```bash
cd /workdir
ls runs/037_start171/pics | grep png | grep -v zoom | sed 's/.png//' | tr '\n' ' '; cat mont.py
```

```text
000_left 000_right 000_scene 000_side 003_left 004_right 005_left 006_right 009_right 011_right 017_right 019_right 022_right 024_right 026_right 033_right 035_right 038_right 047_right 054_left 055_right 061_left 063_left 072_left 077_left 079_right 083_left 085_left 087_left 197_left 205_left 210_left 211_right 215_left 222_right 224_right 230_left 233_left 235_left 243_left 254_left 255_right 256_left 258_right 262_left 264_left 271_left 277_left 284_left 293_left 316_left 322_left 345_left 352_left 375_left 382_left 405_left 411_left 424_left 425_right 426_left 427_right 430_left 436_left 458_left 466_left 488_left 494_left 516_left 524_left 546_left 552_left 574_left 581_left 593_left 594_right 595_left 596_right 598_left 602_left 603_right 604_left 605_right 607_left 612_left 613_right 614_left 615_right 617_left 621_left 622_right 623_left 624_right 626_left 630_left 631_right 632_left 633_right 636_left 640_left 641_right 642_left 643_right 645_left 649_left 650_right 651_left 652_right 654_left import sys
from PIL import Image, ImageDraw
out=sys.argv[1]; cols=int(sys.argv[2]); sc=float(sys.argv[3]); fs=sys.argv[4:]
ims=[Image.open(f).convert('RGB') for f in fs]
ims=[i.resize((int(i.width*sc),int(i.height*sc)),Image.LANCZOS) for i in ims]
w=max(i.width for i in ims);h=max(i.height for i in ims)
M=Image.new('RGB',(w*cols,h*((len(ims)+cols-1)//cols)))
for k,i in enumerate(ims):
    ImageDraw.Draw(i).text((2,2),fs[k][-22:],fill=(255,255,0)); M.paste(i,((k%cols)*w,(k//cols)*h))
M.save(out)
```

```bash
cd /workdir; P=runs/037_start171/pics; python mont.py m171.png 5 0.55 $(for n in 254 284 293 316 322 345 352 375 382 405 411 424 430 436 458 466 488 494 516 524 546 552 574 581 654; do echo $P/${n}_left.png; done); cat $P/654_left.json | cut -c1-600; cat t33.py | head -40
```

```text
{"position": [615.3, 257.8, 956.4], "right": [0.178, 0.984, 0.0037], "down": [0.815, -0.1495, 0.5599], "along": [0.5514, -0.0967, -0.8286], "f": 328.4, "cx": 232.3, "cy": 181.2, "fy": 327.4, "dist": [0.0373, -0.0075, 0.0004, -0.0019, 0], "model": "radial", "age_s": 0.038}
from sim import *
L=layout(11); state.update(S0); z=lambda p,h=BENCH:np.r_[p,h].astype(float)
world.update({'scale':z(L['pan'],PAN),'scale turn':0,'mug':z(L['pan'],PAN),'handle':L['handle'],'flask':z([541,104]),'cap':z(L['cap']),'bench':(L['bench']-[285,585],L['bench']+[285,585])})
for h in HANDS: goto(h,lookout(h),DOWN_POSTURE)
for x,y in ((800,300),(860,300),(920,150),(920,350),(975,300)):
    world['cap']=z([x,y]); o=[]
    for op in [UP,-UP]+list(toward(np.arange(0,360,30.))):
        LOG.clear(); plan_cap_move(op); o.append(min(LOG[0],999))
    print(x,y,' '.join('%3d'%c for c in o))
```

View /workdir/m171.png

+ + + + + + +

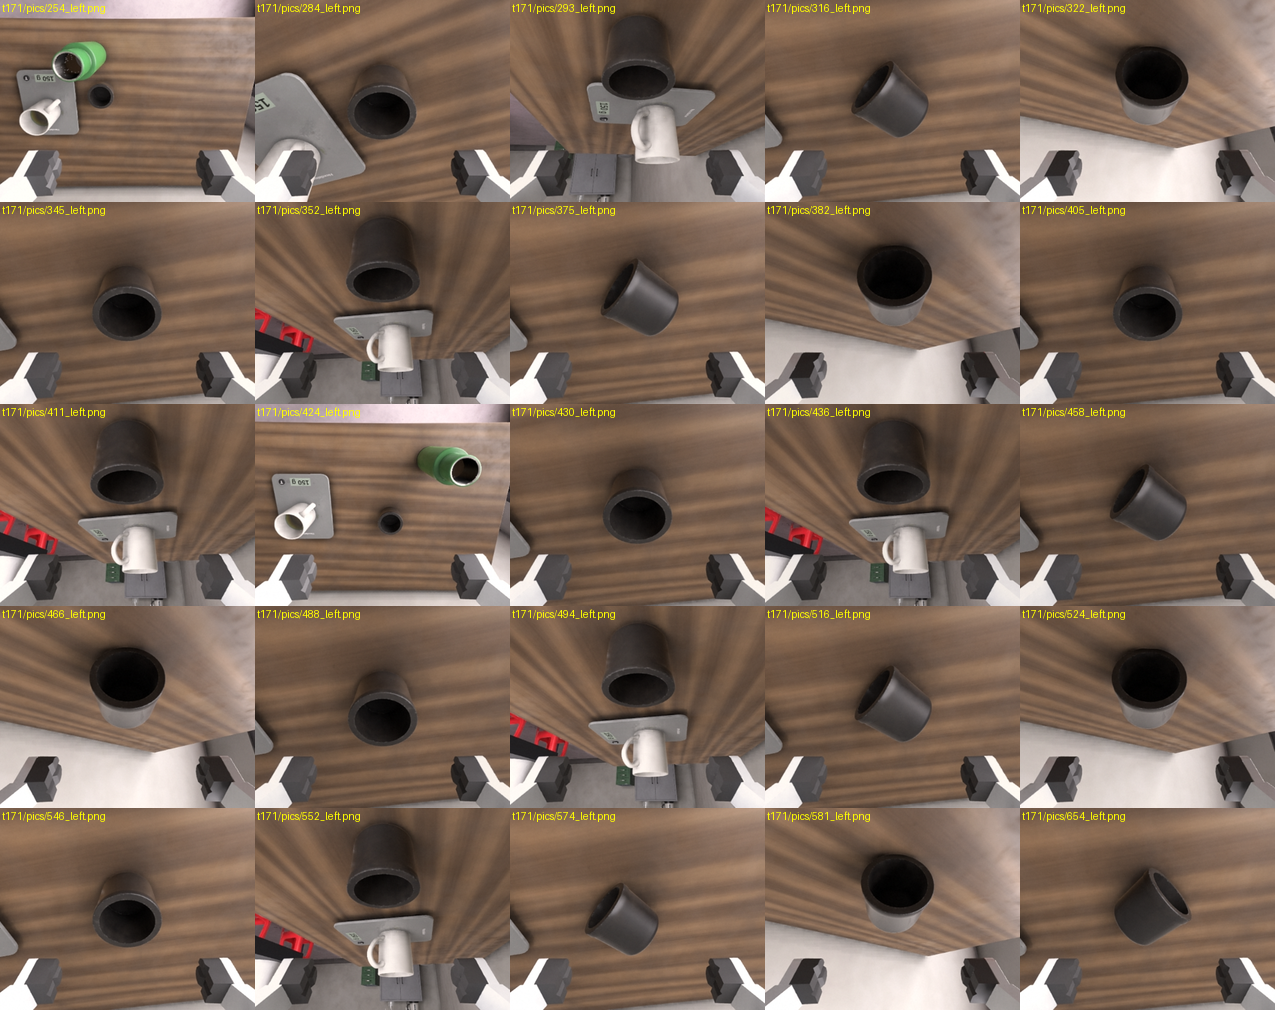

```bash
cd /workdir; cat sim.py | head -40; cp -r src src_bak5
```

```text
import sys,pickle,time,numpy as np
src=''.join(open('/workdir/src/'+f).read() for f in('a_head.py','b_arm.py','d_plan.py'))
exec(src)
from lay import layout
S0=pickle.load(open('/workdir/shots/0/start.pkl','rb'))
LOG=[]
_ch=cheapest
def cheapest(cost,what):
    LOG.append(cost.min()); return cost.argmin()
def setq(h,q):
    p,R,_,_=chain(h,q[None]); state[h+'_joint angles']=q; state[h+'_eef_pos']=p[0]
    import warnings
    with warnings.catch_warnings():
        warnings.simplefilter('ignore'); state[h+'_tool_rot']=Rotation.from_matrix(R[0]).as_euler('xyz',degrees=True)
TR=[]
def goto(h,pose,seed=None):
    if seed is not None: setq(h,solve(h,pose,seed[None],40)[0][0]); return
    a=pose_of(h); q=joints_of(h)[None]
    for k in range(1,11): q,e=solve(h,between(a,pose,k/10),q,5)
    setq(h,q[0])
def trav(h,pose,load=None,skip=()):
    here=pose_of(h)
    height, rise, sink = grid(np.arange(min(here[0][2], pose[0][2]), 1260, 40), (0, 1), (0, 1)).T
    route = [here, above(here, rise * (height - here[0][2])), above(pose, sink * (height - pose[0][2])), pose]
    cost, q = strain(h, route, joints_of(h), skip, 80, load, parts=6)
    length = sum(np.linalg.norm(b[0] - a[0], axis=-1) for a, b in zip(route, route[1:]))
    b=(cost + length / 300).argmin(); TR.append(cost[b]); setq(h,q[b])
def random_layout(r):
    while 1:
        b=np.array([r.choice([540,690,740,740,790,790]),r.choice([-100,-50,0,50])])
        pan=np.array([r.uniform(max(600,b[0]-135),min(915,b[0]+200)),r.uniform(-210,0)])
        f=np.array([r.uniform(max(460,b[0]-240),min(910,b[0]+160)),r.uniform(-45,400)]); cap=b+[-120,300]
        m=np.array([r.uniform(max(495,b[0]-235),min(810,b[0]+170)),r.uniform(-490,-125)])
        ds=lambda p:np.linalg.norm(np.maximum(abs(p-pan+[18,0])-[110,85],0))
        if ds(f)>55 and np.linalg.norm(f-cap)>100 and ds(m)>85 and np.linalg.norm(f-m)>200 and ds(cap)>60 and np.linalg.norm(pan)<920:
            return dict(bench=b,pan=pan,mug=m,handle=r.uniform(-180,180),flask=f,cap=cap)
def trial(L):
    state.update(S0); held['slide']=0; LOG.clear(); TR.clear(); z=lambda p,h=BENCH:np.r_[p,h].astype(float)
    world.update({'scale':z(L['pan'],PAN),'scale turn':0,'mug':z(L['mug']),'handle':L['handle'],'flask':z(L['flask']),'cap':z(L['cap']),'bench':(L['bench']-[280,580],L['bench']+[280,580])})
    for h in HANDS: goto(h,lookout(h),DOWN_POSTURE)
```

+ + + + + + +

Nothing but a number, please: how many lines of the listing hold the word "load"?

3